Immunodeficiency Syndrome
In HIV-infected patients with severe immune deficiency at the time of initiation of antiretroviral therapy may increase the inflammatory process in the background asymptomatic or residual opportunistic infections that can cause serious deterioration or worsening of symptoms. Typically, such reactions have been described in the first weeks or months of onset of antiretroviral therapy. The most significant examples are cytomegalovirus retinitis, generalized and / or focal mycobacterial infection, and pneumonia caused by Pneumocystis jiroveci (R. carinii). Any symptoms of inflammation should be immediately identified and if necessary begin treatment.
Autoimmune diseases (such as Graves' disease, polymyositis and Guillain-Barre syndrome) were observed against the background of restoration of immunity, but the time of primary manifestations varied, and the disease could occur many months after the initiation of therapy and have an atypical course.
Co-infection of HIV and viral hepatitis C
A rise in ribavirin-induced anemia in HIV-infected patients receiving zidovudine at the same time has been reported, but the exact mechanism of this phenomenon is unknown.Therefore, the combined use of ribavirin and zidovudine is not recommended.
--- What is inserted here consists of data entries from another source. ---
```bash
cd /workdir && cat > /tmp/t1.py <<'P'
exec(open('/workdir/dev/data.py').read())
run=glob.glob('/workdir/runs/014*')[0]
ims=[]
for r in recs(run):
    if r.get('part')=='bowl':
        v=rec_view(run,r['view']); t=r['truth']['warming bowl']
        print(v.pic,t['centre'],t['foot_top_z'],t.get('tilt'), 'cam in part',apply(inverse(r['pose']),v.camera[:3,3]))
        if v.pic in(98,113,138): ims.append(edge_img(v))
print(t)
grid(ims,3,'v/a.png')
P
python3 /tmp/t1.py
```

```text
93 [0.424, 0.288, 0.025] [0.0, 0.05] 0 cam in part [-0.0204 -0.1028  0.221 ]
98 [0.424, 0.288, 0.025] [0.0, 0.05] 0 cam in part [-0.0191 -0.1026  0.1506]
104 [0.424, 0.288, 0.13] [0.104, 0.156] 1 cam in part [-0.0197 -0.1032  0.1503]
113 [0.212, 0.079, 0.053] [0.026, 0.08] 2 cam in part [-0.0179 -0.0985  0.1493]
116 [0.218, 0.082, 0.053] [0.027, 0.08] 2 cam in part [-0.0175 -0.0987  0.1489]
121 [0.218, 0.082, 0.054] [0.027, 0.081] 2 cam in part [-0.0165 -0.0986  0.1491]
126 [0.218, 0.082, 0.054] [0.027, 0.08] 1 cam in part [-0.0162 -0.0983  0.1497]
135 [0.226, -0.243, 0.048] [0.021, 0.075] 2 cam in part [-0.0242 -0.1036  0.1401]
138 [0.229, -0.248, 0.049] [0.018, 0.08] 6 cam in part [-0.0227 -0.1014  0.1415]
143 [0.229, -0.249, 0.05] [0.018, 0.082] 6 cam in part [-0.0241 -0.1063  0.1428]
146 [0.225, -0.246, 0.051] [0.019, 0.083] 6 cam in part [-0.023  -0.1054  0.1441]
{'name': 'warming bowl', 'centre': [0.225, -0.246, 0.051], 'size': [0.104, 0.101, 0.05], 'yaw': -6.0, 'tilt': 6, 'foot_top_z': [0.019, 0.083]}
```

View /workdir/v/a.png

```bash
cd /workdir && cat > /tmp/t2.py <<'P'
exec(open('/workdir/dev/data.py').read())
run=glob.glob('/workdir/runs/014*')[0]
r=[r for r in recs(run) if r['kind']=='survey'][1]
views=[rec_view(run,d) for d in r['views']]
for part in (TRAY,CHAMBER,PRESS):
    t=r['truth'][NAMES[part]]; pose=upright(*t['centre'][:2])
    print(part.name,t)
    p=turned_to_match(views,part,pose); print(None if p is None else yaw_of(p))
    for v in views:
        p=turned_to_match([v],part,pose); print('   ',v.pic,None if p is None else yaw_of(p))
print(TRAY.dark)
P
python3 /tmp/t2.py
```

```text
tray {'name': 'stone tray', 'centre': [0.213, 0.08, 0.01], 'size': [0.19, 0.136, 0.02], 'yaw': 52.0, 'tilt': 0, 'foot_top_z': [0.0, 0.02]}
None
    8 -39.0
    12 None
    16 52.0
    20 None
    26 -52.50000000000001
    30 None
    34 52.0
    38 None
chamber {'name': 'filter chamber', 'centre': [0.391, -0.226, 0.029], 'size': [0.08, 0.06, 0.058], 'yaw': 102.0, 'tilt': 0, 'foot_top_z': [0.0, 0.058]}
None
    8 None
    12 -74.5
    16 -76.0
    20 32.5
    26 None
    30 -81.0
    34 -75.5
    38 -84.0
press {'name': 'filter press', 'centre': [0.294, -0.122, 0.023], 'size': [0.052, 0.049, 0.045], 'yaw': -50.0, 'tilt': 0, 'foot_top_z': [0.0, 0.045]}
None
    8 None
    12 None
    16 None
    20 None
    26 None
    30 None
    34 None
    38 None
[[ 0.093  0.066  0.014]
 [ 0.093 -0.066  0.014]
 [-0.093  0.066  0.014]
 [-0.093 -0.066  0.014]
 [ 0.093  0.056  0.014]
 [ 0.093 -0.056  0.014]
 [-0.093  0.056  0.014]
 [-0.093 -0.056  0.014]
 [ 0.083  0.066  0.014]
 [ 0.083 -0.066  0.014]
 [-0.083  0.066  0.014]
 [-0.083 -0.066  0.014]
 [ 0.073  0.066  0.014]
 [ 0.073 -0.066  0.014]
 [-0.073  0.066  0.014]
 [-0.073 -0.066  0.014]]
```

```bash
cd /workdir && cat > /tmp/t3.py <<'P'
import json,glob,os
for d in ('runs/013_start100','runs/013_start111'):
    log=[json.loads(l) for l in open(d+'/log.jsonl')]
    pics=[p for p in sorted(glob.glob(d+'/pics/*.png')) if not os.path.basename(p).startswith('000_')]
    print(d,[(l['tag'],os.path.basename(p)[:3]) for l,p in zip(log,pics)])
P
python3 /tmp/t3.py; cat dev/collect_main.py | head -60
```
It is necessary to change the regimen of antiretroviral therapy, using a scheme that does not contain zidovudine, especially in patients with a history of zidovudine-induced anemia.
In patients infected with HIV and hepatitis C virus and receiving combined antiretroviral therapy for HIV and interferon alfa in combination with or without ribavirin, hepatic insufficiency (sometimes fatal) was observed.
It is necessary to ensure that patients receiving interferon alfa with or without ribavirin and the drug Zidovudine, in order to identify the toxic effects associated with treatment, especially the development of hepatic insufficiency, neutropenia and anemia. In such cases, consideration should be given to discontinuing the use of the drug Zidovudine. Also, consideration should be given to reducing the dose or stopping the use of interferon alfa, ribavirin, or both in the case of increased clinical toxicity, including the development of hepatic impairment (for example, more than 6 on the Child-Pugh scale) (cf.instructions for use for interferon alfa and ribavirin).
Myopathy and myositis
Myopathy and myositis with pathological changes characteristic of the course of HIV infection were associated with prolonged use of zidovudine.
Joint use with zidovudine-containing drugs
A drug Zidovudine Do not use with drugs containing zidovudine, as one of the components.